Participants highlighted the imperative of growth-friendly and socially-inclusive fiscal adjustments. Current plans try to be sensitive to the social impact of consolidation. Egypt intends to focus on job creation, Chile’s adjustment plan has ring-fenced social programs, and France has prioritized long-term education expenditure.  In this regard, previous country experiences can be a useful guide: the Turkish fiscal adjustment during 2003-05 was a success as reflected in lower public debt, higher growth and business confidence.

But making a dent in unemployment can be challenging, in particular if jobs that have been shredded during the crisis are not recreated and individuals lose their skills. Programs to help the unemployed acquire the skills needed in the post-crisis economy are important, but their design is not easy and fiscal costs can be large.

Health care reform – the key long term challenge

Fiscal sustainability is also complicated by long-term challenges associated with demand for healthcare and population aging. Their fiscal implications are potentially more damaging than the impact of the crisis. Prof Reinhardt warned that healthcare sector reform remains an “intractable problem”. In many countries, the political constraints to reform seem insurmountable.

One the one hand, there is a need for government involvement due to asymmetric information and general public agreement that healthcare should be universally accessible.  At the same time, healthcare is consuming an ever-increasing proportion of GDP.  It should be acknowledged that the sector is both labor-intensive and exhibits slow productivity growth.  Therefore, the relative costs of health services will inevitably increase relative to other high productivity growth sectors. But new and improved medical procedures have greatly increased the demand for health services, generating further expenditure pressures. 
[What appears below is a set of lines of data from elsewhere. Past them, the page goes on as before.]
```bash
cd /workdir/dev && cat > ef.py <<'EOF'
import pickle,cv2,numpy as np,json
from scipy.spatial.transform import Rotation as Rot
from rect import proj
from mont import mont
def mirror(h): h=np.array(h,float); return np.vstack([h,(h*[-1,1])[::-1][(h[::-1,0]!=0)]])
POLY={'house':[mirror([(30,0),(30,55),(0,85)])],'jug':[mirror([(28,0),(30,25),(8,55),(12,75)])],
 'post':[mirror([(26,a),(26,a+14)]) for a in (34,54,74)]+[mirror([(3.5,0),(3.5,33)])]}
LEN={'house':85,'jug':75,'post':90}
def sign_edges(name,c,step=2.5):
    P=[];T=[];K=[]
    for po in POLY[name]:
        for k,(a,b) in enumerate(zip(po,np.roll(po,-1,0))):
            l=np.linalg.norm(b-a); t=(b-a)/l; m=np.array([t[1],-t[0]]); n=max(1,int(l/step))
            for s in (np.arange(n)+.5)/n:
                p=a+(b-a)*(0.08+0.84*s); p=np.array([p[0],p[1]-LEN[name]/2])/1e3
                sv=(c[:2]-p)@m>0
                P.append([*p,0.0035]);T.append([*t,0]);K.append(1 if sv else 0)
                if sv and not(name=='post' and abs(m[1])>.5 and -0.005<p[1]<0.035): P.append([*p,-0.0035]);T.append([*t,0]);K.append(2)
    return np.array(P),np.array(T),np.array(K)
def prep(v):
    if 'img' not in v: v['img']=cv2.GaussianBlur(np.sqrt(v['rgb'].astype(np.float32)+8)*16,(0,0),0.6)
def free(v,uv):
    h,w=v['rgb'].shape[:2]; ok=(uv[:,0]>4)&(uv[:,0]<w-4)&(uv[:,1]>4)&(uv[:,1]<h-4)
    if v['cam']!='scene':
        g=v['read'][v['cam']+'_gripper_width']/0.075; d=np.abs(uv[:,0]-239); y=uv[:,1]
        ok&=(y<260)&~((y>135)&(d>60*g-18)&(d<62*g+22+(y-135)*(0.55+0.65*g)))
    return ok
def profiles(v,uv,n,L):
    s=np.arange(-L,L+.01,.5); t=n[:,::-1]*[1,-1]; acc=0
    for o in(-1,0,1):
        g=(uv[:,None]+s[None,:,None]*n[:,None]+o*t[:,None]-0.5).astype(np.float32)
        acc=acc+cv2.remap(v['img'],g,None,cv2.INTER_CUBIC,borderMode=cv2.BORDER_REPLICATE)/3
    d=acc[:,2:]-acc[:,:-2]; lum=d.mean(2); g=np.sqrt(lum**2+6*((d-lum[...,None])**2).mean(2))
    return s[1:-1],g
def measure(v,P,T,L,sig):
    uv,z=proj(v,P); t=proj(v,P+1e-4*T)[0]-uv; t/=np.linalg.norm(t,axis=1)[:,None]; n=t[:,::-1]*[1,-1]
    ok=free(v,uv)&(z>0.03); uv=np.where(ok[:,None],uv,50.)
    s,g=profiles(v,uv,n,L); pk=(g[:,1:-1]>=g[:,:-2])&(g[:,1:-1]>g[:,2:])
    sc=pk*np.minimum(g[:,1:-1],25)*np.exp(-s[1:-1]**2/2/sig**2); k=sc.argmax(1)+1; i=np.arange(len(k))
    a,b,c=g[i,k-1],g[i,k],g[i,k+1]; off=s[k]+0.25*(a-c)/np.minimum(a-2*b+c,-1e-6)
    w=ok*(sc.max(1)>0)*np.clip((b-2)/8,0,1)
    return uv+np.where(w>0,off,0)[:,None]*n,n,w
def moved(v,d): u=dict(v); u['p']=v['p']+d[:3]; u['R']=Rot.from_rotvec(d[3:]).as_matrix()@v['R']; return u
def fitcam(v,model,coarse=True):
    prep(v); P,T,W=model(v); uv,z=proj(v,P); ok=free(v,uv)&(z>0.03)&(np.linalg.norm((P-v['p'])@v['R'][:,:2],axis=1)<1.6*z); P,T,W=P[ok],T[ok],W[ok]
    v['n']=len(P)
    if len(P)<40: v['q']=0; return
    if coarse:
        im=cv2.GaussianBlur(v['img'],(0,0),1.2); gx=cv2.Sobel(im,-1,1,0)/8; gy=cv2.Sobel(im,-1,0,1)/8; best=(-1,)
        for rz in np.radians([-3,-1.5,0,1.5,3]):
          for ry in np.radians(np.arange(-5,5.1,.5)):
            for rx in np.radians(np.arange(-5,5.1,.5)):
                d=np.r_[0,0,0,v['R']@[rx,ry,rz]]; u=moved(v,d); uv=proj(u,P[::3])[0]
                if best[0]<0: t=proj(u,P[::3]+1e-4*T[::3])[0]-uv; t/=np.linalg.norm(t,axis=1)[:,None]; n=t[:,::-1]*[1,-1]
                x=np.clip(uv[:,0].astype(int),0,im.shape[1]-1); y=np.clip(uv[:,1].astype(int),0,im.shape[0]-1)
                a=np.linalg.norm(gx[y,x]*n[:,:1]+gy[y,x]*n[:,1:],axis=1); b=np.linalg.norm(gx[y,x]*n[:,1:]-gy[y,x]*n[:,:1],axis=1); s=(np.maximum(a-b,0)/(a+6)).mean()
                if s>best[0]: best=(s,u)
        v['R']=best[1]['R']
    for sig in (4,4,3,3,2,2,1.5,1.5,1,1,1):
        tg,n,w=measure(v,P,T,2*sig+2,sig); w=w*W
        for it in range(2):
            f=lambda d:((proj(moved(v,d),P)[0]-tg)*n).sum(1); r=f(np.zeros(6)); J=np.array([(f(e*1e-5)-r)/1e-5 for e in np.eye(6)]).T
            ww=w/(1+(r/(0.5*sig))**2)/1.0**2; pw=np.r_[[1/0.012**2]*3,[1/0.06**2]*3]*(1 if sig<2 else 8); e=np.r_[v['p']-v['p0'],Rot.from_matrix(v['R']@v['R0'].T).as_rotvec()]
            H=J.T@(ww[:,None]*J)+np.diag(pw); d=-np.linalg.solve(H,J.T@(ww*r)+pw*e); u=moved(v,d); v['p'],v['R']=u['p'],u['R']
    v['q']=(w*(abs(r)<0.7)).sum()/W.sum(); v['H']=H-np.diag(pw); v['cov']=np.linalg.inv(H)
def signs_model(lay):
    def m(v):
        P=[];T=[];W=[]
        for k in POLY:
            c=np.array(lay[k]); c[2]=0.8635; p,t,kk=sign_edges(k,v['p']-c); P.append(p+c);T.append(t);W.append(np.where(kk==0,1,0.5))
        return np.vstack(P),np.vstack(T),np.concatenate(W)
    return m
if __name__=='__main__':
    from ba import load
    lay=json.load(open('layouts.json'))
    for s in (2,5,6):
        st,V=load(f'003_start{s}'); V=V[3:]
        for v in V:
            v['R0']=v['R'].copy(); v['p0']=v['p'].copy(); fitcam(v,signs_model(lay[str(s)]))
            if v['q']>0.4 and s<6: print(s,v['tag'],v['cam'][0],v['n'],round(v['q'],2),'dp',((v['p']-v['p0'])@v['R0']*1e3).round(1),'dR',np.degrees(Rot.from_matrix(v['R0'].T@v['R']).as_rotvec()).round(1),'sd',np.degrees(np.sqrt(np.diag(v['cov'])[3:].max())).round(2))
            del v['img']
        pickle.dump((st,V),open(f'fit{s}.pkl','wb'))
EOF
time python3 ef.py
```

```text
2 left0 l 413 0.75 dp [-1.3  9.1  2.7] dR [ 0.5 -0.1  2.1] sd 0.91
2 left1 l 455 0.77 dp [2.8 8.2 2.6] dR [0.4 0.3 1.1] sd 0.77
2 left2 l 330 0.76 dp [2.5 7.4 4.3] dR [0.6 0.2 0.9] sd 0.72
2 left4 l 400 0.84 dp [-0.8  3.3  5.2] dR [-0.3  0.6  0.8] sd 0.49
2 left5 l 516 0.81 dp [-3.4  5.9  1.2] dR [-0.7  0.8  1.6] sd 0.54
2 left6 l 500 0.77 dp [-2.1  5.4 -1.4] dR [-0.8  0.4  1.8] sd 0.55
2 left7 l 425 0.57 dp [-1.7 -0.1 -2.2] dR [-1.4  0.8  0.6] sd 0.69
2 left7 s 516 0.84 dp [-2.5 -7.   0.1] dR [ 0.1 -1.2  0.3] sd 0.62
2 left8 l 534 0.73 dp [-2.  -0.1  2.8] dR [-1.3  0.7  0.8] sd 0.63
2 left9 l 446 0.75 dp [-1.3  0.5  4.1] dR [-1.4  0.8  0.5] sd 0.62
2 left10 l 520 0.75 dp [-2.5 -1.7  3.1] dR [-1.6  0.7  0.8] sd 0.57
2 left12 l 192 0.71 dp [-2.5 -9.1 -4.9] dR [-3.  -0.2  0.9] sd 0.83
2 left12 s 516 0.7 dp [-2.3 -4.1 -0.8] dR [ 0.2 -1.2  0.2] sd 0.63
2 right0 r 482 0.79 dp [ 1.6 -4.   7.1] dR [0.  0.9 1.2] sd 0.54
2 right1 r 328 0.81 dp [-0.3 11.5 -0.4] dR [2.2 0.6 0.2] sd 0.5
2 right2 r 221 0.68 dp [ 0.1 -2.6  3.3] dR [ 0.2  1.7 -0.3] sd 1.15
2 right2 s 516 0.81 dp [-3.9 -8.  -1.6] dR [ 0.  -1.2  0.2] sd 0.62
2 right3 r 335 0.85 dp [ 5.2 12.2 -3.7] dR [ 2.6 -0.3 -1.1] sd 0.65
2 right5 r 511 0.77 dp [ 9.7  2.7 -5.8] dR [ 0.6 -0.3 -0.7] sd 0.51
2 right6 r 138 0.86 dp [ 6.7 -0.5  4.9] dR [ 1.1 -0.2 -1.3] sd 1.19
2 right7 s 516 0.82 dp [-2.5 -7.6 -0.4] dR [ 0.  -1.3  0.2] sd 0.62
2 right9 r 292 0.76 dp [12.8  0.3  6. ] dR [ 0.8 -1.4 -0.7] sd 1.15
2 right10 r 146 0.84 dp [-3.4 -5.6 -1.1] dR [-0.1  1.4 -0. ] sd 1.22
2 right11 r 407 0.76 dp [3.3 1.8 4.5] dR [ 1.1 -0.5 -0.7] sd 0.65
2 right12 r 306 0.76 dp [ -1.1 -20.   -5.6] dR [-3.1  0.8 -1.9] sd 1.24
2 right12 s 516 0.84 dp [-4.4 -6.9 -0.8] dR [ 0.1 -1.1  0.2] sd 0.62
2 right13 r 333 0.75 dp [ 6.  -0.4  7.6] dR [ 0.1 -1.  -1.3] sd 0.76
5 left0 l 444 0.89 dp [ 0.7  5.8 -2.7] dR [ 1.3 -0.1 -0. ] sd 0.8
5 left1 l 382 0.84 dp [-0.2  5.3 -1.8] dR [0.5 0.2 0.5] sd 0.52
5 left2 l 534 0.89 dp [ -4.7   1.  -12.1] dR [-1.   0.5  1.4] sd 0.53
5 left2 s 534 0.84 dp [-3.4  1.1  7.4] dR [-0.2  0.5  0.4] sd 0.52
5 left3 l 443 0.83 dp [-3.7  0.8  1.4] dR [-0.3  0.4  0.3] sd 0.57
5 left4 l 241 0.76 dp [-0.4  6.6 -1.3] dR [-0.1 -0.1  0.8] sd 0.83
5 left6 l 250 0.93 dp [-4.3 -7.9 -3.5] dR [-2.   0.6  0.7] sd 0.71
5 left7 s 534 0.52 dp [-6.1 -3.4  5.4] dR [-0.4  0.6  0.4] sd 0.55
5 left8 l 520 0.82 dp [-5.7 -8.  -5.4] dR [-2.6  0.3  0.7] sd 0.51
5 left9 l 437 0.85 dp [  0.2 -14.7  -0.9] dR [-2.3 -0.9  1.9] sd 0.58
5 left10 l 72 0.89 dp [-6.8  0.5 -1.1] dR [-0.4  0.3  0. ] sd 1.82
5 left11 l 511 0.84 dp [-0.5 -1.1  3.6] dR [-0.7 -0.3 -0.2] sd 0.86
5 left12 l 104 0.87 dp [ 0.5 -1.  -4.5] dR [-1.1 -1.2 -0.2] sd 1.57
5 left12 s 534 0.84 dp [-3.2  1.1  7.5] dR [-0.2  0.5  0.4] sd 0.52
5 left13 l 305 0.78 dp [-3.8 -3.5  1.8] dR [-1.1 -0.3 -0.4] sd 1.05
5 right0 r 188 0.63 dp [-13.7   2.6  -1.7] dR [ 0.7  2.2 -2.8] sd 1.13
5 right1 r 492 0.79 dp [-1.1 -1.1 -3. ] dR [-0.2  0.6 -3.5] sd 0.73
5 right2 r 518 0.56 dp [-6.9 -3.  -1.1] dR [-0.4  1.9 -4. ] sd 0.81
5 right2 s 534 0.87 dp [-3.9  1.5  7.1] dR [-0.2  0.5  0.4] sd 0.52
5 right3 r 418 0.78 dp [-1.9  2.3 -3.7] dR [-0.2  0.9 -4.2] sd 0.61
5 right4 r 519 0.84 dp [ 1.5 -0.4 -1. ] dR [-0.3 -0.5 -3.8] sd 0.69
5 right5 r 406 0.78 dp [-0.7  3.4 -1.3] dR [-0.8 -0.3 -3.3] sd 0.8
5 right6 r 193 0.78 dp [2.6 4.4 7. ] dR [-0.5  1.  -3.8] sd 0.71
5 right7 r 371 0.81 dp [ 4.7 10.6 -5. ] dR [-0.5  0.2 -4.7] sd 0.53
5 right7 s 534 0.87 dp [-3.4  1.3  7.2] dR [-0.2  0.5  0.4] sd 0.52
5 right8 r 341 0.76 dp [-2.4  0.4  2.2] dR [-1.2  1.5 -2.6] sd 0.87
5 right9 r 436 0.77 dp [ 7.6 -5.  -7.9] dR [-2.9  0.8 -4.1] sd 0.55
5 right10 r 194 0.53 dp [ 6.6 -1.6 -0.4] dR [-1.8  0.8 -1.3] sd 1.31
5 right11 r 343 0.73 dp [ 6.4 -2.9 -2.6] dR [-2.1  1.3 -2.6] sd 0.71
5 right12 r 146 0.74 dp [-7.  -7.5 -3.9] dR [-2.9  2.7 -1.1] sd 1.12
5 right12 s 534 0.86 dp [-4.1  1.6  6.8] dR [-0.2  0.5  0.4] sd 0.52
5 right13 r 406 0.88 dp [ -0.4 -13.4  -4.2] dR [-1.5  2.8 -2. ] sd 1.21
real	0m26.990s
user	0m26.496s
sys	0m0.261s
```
Bold and brave action is needed by governments to make costs manageable and guarantee fair access to services.  There is a positive note from the Forum, though. The assessment for pension reform was more positive.  Progress has been made towards limiting pension entitlements, as many countries have introduced multi-pillar systems, reduced entitlements, raised the retirement age, and eliminated or reduced early retirement opportunities. 

The way forward

Many stressed that strong institutions can help contain government spending, and support consolidation efforts.  Institutional reform helps, but it is not a panacea. These reforms in isolation cannot guarantee successful adjustment.   Rules limiting debts and deficits are often associated with better economic results.  Nevertheless, there are also examples of countries that enjoy good fiscal performance without the benefit of fiscal rules. Independent agencies, like the Congressional Budget Office in the United States and the Office of Budget Responsibility in the United Kingdom, can help assess fiscal risks. But what it takes above all is well-designed measures that are perceived to be credible and fair. Not an easy task ahead: perhaps will see some results by the time of the next Forum?

 


[1] Division Chief, Deputy Division Chief, and Senior Economist, respectively, of the Fiscal Operations Division 1 of the IMF’s Fiscal Affairs Department.

Note: The posts on the IMF PFM Blog should not be reported as representing the views of the IMF. The views expressed are those of the authors and do not necessarily represent those of the IMF or IMF policy.